6月4日 事務所の玄関階段は二段になっている。もともと農地で盛り土して嵩上げしている立地のため段差がかなりある。この段差に家人からクレーム。年とともに昇降が大変になったというのだ。たしかに高齢者の歩幅では「よっこらしょ」と声を出さなければ無理かもしれない。20代の体力的にバリバリのときに作った階段だから、70代になろうとする今だと、少々無定見のそしりをまぬかれない。思い切って玄関階段大改造をすることにした。設計は山仲間の1級建築士A長老。業者もすべて長老に丸投げだ。

6月5日 海外に行くために一番重要なのは「健康」だ。遊びに行くわけではないので身体に不具合があると仕事そのものがうまくいかない。何度かそういう体験をしているので旅行前は健康第一がすべてに優先。ちょっと心配なのは「歯」だ。昔、サンパウロで食事中、前歯の差し歯がポロリと取れてしまったことがあった。そのときは友人に歯医者さんがいて事なきを得た。鏡で見てみると歯茎が後退して歯との間に隙間ができている。不安になって歯医者さんに診てもらうことにした。

6月6日 予約なしで歯医者へ。行って良かった。やはり前歯がかなりグラつき始めていて間一髪だった。サンパウロで前歯が取れた話の続きだが、治してくれた友人の日系人歯医者さんは、その後、歯医者をやめ日本に出稼ぎにきた。歯医者は「金(ゴールド)」を扱うので泥棒に入られるリスクがきわめて高い。個人で歯科医院を開くのはエリート(高収入)だが、同時にリスクも同じくらいある悩ましい選択である。友人はリスク回避をしてあっさりと医院を閉じた。これがサンパウロという巨大都市のリアルだ。
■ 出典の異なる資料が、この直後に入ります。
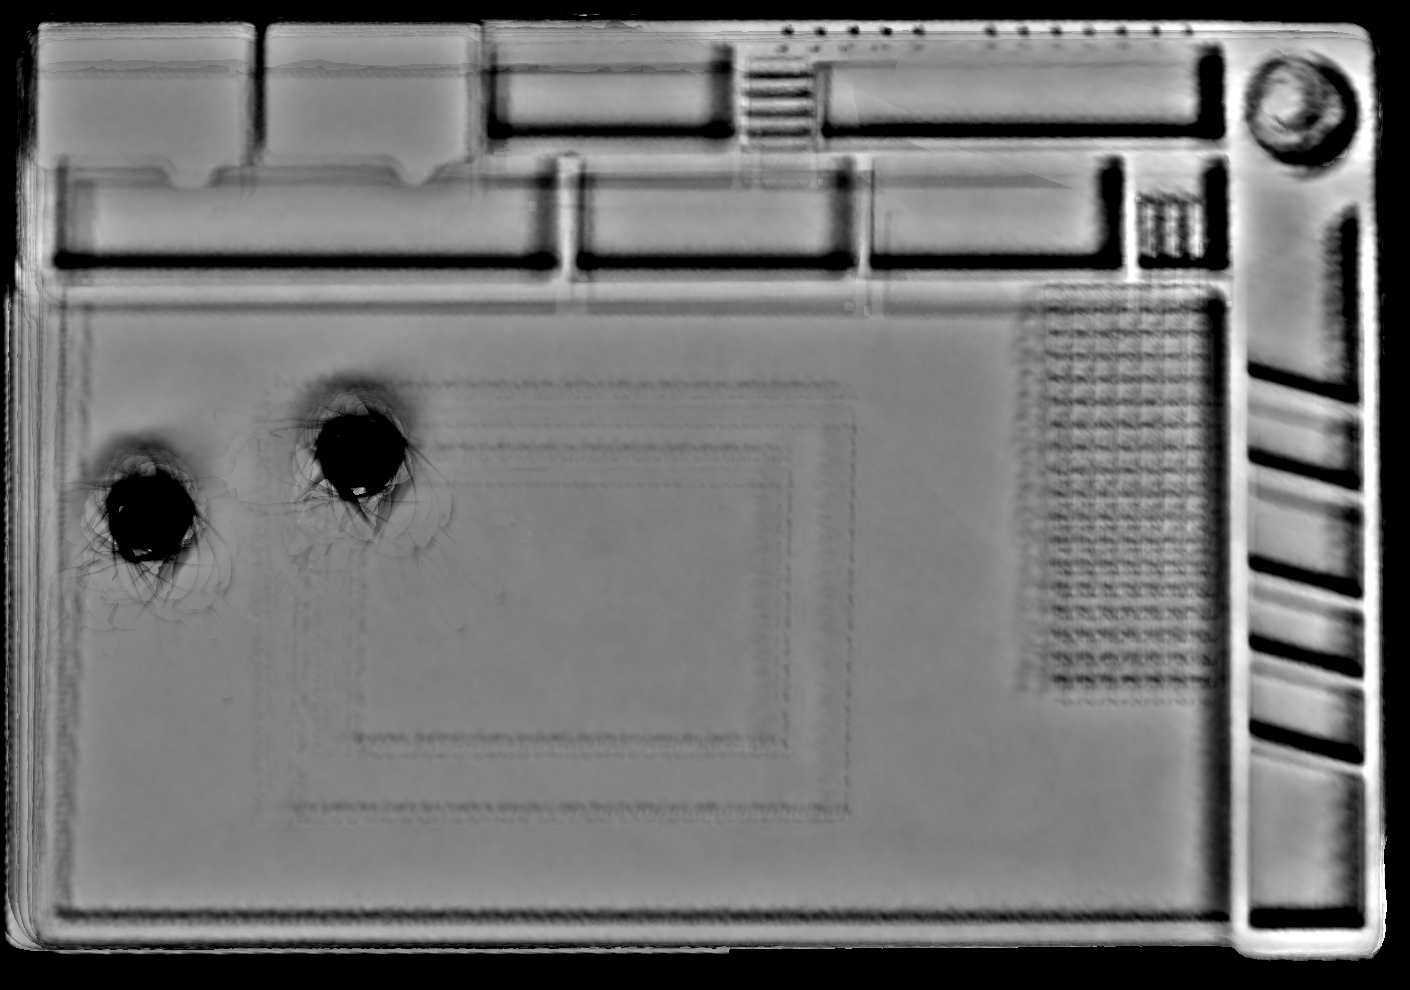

6月7日 新刊が一挙に3冊。大きな印刷所なので、うちのように初版部数の少ない版元の本は、まとめて刷ってしまうのだ。無明舎用に2,3時間だけ印刷機を確保して、その時間内で3冊すべてを一挙に刷ってしまう。3冊の本の流通を一緒にやらなければならないこちらはいい面の皮だ。けっきょく配本や献本、著者対応などで数日間のみ集中的にてんてこ舞いになる。そしてその嵐のような数日が終わると今度は何もすることがない。
(あ)

No.956

それぞれの終楽章
(講談社)
阿部牧郎

 阿部牧郎が亡くなった。面識はなかったが、好きな作家だった。『遥かなる凱旋』や『小説・秋田音頭』はどちらも2回読んでいる。なのに肝心の代表作、直木賞受賞作の本書は読んでいなかった。
 亡くなったと聞いてから大あわてで読んだのだが、いい作品だ。なんで早く読まなかった悔やんだほど。大館や鹿角で過ごした少年時代を描いた「阿部版スタンバイミー」なのだが、仲間の少年たちはみんな実在の人物たち(もうほとんど物故したが)。書店主や時計屋、料亭亭主たちは、実は私自身も面識のある方たちだった。そんなこともあり88年にこの作品が直木賞を受賞した時、あまりにも生々しく感じたのだろう、本を買わなかった。物語は、作者が50歳の時、同級生だった郷里の税理士の葬儀に訪れるところから始まる。通夜の席で再会した同級生たちとの会話から、作者は40年前の時間の中にもどっていく……のだが主人公の名前は「矢部宏」。どこかで聞いた名前だなあ、とおもったらベストセラー『知ってはいけない』の著者、矢部宏治さんと一字違いだった。矢部さんは友人だ。こんな些細なことでも物語に没入するときは障害になることもある。